ARTS AND HUMANITIES
'Unpacking the Nano' explores a revolution in design and transportation
What does it take to design and mass-produce an automobile to sell for around $2,500? And what are the inevitable environmental, social, economic and cultural impacts of having 5 million, 10 million, 50 million such cars (and first-time car owners) on the road?
The College of Architecture, Art and Planning (AAP) will explore these and other questions related to Tata Motors' revolutionary new Tata Nano in an exhibition at the Herbert F. Johnson Museum of Art.
"Unpacking the Nano," on display Jan. 18 through March 21, 2011, will feature two production Nanos – one of them taken apart to highlight 16 critical subassemblies, with parts suspended by wires in the gallery – and the original concept vehicle.
The exhibition team of AAP students, faculty and young alumni has created custom shipping crates for the Nano's parts and subassemblies. Each crate side doubles as an exhibition panel, with text, maps, charts and other graphics showing cost, weight and other statistics.
"The question we asked [in organizing the exhibition] was, 'What do all the nuts and bolts add up to?'" says project co-director Alex Mergold, B.Arch. '98, a visiting assistant professor of architecture. "What does the Nano add up to as a car, a piece of engineering and design, a status symbol, a social construct, a financial asset, an environmental hazard, a solution to India's mobility problem? This thing brings out many debates, and that's what we are hoping to stimulate."
Much like Henry Ford's Model T did in North America a century ago, the Nano is poised to bring about widespread change across the Indian subcontinent and globally. The company ultimately wants to produce as many as 2 million cars a year.
Production of the Nano in India began in 2009; about 250,000 Nanos will ship in 2010 alone.

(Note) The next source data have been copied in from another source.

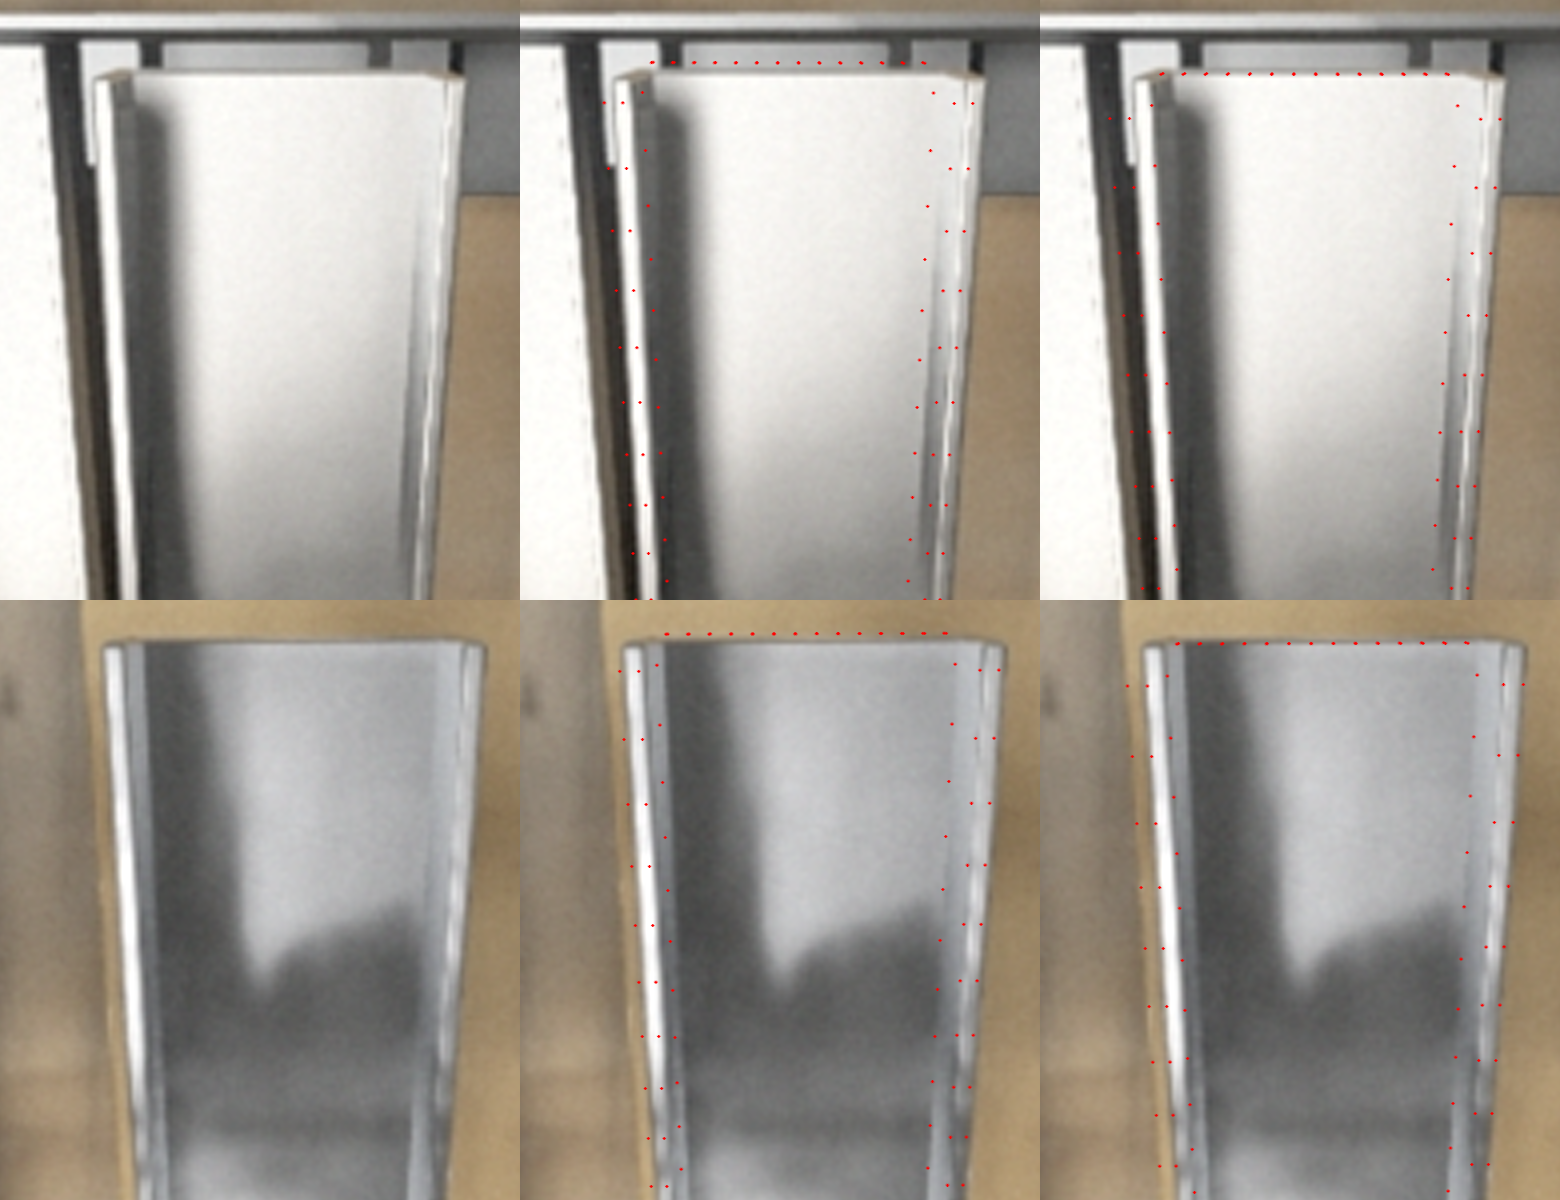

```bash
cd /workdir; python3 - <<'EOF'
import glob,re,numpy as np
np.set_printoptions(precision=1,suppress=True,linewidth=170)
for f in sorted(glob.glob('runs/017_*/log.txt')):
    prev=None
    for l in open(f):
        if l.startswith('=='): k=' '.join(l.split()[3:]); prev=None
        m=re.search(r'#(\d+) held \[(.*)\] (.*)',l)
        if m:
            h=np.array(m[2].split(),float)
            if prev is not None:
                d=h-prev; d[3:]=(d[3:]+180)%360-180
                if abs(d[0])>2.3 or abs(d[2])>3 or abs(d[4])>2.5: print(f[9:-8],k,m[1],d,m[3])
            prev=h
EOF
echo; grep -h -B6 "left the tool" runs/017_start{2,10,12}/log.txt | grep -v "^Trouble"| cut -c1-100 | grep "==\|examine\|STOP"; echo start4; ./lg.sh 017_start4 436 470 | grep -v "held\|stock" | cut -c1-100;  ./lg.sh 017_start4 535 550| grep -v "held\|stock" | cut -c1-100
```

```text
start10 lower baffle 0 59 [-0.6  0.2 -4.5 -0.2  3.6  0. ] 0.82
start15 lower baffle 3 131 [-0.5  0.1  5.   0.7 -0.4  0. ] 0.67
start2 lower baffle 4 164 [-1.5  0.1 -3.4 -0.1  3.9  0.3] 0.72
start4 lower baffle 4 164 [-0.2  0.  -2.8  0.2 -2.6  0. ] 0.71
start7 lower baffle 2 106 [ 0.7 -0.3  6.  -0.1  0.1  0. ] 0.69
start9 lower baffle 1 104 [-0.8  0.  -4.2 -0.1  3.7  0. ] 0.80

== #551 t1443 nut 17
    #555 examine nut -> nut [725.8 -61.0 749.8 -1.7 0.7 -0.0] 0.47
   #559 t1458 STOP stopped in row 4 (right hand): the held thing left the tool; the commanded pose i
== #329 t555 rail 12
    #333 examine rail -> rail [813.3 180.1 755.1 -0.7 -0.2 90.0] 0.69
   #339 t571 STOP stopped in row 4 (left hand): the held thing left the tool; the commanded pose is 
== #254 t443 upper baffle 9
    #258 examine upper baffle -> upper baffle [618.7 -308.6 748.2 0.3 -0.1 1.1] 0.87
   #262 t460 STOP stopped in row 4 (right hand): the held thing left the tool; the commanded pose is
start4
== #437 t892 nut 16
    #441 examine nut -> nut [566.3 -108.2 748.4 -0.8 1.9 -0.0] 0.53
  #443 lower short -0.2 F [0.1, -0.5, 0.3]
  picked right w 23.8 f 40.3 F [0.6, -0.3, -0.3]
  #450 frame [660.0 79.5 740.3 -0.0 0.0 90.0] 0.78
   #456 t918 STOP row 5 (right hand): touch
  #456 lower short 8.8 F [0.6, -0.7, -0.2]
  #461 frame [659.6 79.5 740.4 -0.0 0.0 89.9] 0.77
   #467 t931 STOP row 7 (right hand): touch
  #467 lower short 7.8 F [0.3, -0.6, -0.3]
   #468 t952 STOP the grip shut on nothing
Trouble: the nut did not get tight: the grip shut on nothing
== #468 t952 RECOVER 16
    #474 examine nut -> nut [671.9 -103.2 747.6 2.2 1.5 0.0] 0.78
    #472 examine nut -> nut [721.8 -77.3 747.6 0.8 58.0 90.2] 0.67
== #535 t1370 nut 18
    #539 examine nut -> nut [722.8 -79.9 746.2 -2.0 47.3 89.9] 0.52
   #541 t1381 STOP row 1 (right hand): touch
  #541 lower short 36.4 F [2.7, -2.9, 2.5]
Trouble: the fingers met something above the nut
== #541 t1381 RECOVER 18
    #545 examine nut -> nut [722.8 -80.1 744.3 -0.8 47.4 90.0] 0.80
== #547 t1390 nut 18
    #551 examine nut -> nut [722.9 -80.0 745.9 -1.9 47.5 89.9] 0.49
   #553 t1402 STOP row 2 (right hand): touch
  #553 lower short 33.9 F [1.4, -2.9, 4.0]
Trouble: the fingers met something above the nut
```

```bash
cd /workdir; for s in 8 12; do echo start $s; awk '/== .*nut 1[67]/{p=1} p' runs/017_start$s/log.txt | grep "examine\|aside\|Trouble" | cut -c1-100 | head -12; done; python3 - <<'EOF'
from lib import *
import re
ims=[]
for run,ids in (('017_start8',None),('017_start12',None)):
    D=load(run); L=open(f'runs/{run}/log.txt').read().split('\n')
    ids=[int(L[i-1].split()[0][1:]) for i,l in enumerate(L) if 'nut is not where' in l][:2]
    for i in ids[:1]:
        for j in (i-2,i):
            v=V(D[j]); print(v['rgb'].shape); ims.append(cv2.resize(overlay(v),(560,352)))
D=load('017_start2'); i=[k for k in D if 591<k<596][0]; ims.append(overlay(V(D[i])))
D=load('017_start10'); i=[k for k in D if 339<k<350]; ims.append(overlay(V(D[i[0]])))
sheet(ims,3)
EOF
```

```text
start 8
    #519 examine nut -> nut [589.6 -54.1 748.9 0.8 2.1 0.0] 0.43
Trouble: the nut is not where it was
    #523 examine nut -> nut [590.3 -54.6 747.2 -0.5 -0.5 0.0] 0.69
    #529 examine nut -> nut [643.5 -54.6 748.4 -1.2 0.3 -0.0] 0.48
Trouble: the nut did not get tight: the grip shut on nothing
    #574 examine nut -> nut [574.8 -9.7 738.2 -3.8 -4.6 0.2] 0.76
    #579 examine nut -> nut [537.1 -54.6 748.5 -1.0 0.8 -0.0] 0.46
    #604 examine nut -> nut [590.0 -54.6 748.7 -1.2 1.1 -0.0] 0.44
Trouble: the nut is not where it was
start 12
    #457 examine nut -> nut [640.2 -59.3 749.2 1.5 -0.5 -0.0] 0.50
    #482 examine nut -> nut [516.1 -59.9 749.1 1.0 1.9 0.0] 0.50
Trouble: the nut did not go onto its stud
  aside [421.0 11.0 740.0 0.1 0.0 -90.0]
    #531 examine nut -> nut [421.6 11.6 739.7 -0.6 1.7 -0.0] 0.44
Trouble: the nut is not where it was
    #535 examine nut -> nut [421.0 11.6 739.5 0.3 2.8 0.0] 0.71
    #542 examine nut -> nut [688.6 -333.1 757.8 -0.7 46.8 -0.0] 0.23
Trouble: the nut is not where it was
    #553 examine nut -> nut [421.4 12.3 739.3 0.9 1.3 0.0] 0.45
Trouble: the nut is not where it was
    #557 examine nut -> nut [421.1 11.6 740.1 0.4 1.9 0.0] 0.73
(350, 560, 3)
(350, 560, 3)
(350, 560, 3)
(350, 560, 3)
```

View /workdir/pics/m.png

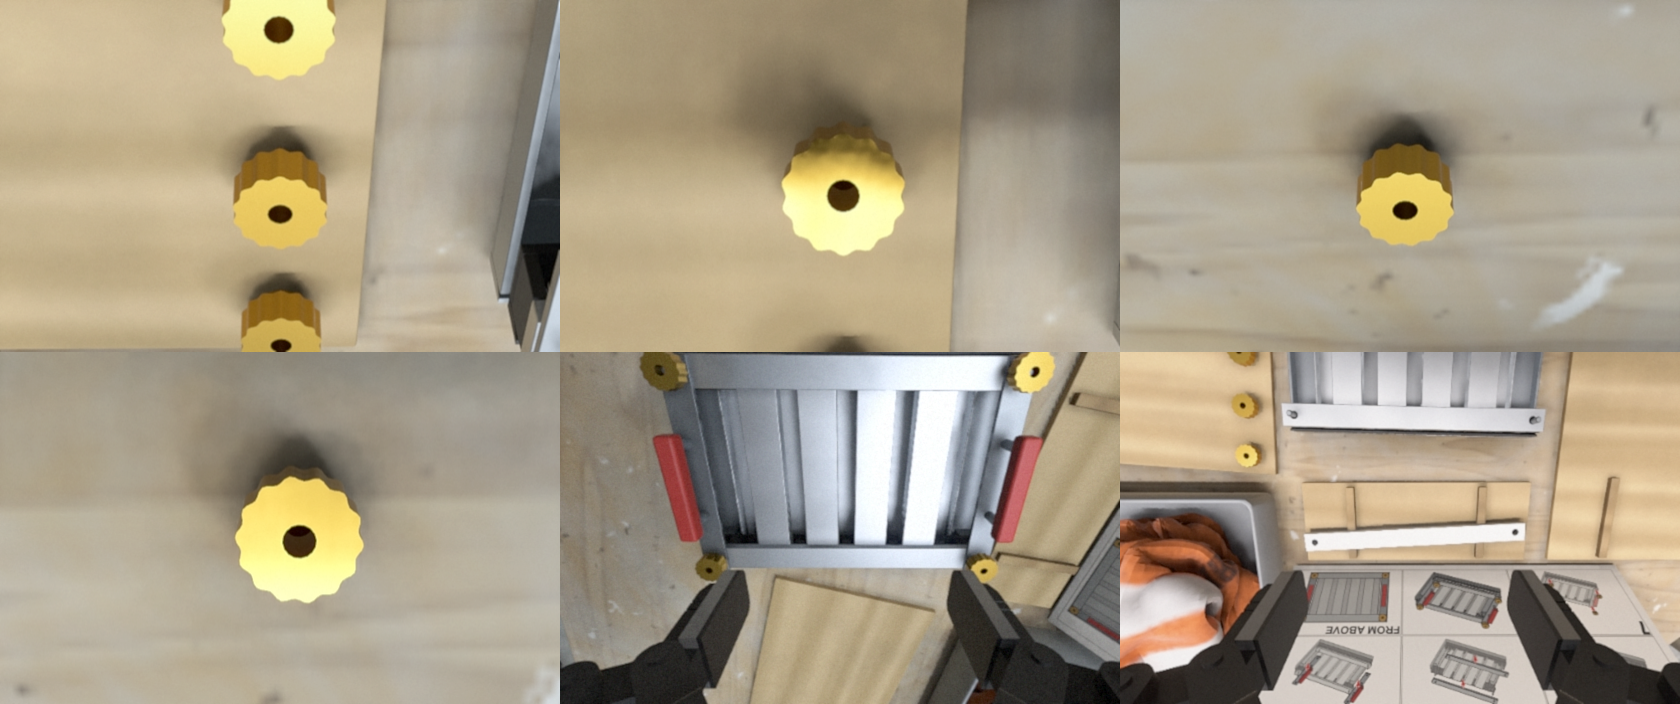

Designed by a team of 70 Tata Motors engineers, the four-door car seats five, has an aluminum two-cylinder engine, weighs 600 kilograms, and gets up to 65 miles per gallon of gas.
"The design accomplishment is truly extraordinary," says Kent Kleinman, the Gale and Ira Drukier Dean of AAP, who discussed the car with Tata Group chairman Ratan Tata '59, B.Arch. '62, during Reunion 2009, and later led an AAP delegation that toured the factory in India.
The exhibition highlights "the role of design as an agent of profound social change," Kleinman says. "We're lucky to have privileged access to such an innovation of epic dimensions."
The display also addresses safety and the car's role in sustainability in India and other industrialized nations, and casts a critical eye toward American automotive culture.
A related symposium, "Unpacking the Nano: The Price of the World's Most Affordable Car," will be held in March.
The Nano raises specific issues for architects and planners, since expanding transportation on a large scale could cause a "suburbanization of the global south," Kleinman says.
Tata engineers worked to meet a price of one lakh (100,000 rupees, or around $2,200 in 2009 U.S. dollars), a symbolic price benchmark in India.
"It was started from a blank slate," says exhibition team member Spencer Lapp, B.Arch. '09. "[Tata Motors] started with the idea that this car was going to be much less than it eventually became. They tried a design with no doors, plastic curtains and a plastic body. They discovered they could design a car that people would want to drive, not a golf cart."
Ratan Tata's goal was to bring motoring to the masses in India, where highway infrastructure is improving and the middle class is growing. The Nano was designed as a safe, affordable alternative to the millions of two-wheeled vehicles, motorized and not, now on the road.
Using parts and assemblies from outside manufacturers proved ineffective, so Tata engineers provided "in-house innovation," designing parts themselves. Lapp says: "The value engineering became a very effective strategy; the car's weight essentially drove the cost, and they got it down to 2,000 parts." A typical car on the road today has about 3,500 parts.
"It's a balance between what they were going to get rid of versus what they needed to keep," says Ben Widger, M.Arch. '11. "It was going to be a two-door car before they realized that women in saris couldn't get into the back seat."
The project has opened up "huge" teaching possibilities, Mergold says. "During the research phase we ended up with mini-courses on design, engineering, environment, anthropology, sociology – all during only one semester."
"For our college it's always a question of defining a problem, and then synthesizing a solution," Mergold says. "In our case the problem was finding the way to present many conflicting arguments as well as a wealth of technical information about the car – in an art museum. And then we had to go above and beyond … into implementation. For the students that alone was an invaluable lesson, to see their ideas become material and understanding what that actually takes."